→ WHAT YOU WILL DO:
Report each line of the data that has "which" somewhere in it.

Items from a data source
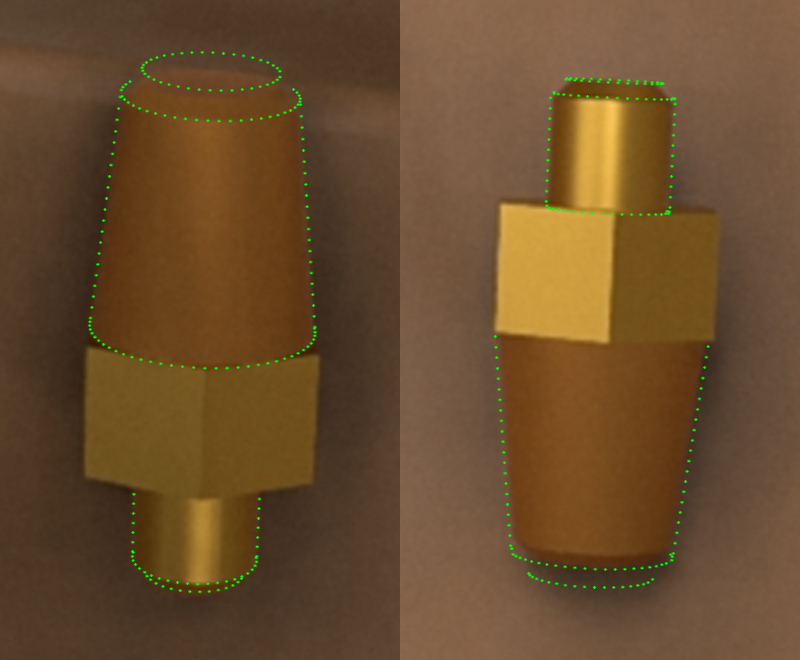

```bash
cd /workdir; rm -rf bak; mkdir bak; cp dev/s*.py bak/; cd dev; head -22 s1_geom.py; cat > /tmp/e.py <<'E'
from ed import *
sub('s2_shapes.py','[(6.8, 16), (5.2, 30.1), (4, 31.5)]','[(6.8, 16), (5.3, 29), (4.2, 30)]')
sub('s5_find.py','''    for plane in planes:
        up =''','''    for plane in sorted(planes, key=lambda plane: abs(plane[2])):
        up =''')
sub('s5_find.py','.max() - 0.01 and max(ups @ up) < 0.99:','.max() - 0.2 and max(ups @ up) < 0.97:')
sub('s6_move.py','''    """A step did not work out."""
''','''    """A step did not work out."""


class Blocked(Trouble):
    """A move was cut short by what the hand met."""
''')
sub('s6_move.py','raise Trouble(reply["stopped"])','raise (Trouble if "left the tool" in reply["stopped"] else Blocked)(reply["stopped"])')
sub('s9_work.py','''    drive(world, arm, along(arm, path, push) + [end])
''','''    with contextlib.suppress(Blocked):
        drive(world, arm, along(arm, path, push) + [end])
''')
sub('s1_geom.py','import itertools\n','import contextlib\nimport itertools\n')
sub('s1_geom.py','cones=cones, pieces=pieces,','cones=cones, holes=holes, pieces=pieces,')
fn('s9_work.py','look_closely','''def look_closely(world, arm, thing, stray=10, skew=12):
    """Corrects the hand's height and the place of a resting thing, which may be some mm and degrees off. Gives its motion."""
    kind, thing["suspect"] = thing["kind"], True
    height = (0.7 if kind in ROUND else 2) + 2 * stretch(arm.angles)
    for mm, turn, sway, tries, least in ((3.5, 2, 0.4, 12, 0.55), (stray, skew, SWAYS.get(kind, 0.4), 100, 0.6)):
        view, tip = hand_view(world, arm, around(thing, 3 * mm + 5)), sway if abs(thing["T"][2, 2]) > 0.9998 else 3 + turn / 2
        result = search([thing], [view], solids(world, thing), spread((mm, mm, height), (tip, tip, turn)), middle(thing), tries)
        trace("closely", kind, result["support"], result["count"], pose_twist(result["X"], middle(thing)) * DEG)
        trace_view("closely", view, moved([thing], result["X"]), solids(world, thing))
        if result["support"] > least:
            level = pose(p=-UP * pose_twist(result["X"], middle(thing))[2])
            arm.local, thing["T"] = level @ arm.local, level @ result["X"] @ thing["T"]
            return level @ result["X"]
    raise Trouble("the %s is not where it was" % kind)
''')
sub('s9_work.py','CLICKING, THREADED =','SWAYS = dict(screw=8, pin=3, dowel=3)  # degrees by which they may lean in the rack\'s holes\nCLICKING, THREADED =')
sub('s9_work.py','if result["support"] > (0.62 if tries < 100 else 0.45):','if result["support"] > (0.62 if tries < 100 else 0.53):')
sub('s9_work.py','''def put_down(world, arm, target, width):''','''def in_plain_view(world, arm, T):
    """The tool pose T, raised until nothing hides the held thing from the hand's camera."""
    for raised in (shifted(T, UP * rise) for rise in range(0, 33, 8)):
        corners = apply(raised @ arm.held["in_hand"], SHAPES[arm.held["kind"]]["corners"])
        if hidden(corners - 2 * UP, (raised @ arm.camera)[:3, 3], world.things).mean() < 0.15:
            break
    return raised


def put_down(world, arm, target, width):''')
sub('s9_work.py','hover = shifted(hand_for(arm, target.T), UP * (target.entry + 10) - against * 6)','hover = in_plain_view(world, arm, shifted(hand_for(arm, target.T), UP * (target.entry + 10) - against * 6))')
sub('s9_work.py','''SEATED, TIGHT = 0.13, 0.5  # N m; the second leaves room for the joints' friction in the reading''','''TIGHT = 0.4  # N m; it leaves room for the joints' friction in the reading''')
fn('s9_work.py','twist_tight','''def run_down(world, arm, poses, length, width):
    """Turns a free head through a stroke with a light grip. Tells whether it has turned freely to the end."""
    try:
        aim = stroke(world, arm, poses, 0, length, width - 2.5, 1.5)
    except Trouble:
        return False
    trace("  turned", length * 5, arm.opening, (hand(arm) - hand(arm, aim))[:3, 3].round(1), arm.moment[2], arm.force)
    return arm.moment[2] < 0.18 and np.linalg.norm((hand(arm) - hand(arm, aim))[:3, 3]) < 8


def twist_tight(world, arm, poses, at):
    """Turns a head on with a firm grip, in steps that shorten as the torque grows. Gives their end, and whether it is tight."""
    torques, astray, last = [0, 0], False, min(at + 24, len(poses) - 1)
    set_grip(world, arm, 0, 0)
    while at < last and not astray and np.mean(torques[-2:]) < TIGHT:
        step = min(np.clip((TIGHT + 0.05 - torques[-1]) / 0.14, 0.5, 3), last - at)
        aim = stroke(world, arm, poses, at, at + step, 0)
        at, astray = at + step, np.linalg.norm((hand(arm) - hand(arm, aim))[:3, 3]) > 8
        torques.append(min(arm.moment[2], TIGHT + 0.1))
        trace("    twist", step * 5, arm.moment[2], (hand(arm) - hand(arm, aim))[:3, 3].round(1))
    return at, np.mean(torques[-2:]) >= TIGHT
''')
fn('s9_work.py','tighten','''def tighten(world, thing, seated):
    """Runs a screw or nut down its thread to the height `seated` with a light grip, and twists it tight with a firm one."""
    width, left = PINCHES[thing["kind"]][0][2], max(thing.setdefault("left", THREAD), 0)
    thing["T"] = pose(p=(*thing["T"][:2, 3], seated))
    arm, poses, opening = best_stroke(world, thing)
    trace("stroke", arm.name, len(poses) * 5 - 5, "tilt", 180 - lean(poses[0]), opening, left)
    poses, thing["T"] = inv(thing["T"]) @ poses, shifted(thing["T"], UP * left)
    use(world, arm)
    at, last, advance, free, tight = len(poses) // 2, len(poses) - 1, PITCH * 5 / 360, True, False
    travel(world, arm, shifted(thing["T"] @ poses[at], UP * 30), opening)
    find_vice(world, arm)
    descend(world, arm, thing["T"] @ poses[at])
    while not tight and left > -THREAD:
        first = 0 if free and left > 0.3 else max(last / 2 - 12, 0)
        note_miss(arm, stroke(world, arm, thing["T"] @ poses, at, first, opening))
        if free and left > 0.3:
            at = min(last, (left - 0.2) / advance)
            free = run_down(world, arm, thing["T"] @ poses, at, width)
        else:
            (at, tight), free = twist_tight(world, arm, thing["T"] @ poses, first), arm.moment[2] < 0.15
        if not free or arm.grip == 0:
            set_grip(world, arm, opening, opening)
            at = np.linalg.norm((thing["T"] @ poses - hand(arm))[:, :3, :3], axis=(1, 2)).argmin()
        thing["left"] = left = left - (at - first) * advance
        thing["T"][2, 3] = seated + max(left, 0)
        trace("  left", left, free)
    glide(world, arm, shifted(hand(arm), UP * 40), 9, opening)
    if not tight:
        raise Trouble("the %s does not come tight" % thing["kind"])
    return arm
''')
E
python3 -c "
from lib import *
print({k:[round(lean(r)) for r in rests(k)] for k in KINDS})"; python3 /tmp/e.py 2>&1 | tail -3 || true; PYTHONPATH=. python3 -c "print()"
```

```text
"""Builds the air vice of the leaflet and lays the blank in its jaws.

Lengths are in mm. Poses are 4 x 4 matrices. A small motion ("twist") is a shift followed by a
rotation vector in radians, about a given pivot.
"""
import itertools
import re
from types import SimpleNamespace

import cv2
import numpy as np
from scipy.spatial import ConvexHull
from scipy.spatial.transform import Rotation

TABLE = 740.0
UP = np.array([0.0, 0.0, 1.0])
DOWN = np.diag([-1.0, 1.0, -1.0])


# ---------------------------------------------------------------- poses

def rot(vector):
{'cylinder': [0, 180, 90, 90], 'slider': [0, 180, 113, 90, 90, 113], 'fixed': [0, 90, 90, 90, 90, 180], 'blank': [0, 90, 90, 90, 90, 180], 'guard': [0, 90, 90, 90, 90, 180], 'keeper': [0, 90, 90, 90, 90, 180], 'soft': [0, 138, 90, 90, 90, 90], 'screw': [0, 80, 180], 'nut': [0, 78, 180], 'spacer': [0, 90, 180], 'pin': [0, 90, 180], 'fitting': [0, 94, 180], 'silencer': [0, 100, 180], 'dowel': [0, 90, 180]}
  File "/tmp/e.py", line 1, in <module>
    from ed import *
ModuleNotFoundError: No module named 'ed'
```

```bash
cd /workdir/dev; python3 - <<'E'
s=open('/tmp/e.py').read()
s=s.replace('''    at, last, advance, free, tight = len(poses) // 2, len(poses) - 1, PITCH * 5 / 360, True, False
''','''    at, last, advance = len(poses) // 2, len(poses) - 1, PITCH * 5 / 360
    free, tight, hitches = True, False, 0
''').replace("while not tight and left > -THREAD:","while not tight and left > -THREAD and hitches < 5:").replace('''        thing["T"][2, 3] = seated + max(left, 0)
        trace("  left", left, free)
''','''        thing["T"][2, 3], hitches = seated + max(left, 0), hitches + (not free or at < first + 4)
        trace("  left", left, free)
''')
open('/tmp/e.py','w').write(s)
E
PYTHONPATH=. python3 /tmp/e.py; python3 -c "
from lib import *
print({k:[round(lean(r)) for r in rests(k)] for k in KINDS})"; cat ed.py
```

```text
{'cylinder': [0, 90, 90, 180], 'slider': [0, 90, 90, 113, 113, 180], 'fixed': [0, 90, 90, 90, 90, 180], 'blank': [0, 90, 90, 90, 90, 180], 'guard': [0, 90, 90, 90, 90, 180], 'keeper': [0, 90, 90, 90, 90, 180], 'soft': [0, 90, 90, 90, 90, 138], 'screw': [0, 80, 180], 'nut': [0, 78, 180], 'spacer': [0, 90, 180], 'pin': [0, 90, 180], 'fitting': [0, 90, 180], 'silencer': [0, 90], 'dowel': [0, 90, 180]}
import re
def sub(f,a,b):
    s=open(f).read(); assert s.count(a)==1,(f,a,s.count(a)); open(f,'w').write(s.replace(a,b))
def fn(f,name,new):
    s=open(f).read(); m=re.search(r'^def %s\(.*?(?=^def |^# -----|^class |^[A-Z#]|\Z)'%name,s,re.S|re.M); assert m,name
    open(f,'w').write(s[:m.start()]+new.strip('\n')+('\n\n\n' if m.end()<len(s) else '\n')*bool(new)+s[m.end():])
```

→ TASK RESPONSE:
    """Corrects the hand's height and the place of a resting thing, which may be some mm and degrees off. Gives its motion."""
sub('s9_work.py','CLICKING, THREADED =','SWAYS = dict(screw=8, pin=3, dowel=3)  # degrees by which they may lean in the rack\'s holes\nCLICKING, THREADED =')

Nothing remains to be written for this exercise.